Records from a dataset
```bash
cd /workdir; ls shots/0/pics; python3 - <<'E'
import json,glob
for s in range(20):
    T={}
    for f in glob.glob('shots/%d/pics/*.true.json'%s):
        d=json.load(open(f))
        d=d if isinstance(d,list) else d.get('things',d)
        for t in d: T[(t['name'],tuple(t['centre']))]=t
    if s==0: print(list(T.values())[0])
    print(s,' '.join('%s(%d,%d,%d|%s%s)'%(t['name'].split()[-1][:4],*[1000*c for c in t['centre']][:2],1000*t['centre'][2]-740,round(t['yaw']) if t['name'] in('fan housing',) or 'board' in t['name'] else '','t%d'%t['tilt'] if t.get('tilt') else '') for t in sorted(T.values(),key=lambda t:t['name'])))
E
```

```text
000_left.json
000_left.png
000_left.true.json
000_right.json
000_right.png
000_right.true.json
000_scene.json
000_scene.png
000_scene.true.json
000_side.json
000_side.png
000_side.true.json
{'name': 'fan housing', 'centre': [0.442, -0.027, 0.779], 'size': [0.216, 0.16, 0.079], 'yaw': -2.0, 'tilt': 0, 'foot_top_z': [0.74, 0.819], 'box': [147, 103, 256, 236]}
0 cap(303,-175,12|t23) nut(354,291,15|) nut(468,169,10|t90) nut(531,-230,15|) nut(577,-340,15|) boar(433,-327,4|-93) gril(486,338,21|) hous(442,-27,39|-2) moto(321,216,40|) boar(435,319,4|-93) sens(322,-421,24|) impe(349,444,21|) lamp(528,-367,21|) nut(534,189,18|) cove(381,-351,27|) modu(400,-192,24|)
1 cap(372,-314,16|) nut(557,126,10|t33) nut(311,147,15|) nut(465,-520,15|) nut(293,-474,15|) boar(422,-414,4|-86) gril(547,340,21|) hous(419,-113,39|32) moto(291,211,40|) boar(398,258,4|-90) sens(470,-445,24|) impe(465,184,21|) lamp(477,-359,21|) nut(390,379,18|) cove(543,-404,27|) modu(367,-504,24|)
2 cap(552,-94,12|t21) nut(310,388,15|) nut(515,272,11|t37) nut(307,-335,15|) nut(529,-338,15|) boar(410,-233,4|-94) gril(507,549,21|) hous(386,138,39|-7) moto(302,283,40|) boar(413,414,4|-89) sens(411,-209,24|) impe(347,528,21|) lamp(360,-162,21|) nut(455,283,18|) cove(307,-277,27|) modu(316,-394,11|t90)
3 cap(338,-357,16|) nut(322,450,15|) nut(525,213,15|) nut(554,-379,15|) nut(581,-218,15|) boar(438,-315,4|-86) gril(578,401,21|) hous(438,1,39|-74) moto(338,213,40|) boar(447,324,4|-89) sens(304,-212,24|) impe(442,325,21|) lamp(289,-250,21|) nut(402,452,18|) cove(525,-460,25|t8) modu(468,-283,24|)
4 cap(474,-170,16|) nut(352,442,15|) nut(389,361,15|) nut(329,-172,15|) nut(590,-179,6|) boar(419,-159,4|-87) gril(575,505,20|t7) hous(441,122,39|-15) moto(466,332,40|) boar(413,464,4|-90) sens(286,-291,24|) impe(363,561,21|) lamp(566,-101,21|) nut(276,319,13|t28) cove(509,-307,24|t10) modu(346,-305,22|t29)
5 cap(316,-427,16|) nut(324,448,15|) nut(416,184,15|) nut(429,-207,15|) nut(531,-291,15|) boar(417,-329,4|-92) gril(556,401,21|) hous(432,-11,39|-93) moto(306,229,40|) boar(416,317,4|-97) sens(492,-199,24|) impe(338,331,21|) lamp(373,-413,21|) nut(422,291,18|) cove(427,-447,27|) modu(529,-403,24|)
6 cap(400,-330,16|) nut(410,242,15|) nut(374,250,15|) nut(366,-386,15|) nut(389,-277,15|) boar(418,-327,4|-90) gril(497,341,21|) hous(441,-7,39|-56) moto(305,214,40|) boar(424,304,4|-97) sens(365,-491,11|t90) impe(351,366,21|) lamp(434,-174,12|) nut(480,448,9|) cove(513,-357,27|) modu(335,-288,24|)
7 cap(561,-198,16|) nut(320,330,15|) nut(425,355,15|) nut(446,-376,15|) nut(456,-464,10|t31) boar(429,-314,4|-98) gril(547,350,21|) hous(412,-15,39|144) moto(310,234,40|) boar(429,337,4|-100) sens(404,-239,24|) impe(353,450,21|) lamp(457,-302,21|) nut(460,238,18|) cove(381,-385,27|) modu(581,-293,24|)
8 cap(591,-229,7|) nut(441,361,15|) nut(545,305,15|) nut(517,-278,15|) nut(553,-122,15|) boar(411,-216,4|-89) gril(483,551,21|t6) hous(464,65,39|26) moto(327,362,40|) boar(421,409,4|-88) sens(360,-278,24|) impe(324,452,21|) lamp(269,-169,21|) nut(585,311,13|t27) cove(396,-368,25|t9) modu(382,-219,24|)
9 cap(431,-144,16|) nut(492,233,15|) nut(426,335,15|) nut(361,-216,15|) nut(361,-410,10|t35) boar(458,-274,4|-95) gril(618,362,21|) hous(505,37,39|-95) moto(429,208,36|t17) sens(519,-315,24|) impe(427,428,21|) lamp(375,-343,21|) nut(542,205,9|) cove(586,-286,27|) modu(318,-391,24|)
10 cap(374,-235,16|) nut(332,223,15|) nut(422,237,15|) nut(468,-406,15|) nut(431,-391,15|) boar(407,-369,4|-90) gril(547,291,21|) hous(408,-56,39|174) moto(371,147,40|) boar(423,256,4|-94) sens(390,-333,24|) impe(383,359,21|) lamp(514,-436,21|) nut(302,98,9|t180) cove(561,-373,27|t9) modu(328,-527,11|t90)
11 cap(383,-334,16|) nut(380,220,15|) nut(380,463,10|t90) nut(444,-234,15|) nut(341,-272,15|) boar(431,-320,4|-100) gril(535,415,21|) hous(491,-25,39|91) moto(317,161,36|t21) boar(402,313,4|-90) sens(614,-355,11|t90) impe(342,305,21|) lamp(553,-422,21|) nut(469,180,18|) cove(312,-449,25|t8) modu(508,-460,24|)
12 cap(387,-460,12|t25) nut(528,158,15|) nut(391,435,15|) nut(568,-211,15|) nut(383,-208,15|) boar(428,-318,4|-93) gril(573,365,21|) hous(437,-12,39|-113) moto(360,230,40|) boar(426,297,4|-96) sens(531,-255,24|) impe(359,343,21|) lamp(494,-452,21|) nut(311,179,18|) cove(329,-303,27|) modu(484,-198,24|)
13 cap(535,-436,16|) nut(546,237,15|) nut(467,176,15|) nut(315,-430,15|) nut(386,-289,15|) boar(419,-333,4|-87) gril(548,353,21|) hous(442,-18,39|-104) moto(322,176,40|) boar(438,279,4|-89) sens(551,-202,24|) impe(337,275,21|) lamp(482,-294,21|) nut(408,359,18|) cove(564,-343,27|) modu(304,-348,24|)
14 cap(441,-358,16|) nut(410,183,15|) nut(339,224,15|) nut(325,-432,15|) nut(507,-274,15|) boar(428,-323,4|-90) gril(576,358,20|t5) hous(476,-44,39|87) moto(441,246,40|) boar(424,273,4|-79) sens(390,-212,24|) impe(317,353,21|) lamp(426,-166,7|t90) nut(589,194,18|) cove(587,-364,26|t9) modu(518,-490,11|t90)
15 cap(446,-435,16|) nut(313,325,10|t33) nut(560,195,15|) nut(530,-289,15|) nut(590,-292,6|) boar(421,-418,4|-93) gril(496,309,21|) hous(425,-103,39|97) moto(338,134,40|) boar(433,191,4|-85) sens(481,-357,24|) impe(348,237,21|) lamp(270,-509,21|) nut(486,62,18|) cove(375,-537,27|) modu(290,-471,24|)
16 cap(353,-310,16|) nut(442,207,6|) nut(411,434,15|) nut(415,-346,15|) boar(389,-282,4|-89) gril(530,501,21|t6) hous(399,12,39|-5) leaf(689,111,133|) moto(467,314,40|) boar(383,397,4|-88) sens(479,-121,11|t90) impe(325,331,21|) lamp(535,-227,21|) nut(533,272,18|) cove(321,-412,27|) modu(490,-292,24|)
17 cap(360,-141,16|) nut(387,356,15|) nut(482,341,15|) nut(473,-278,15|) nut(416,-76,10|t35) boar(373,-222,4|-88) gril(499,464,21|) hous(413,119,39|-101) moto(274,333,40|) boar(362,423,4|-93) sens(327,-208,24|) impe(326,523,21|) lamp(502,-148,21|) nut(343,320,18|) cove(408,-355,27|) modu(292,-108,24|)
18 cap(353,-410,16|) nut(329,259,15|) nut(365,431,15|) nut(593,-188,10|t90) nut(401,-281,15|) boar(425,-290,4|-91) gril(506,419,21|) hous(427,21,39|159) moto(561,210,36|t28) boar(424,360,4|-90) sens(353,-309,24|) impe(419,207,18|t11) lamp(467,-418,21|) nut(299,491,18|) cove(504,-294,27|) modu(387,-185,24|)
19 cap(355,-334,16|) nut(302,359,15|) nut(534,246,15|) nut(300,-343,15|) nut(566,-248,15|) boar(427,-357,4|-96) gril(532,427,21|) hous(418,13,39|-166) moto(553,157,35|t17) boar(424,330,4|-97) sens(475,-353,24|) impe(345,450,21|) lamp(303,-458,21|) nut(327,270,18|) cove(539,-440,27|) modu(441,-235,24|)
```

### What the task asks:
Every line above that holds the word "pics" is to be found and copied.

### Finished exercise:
cd /workdir; ls shots/0/pics; python3 - <<'E'
    for f in glob.glob('shots/%d/pics/*.true.json'%s):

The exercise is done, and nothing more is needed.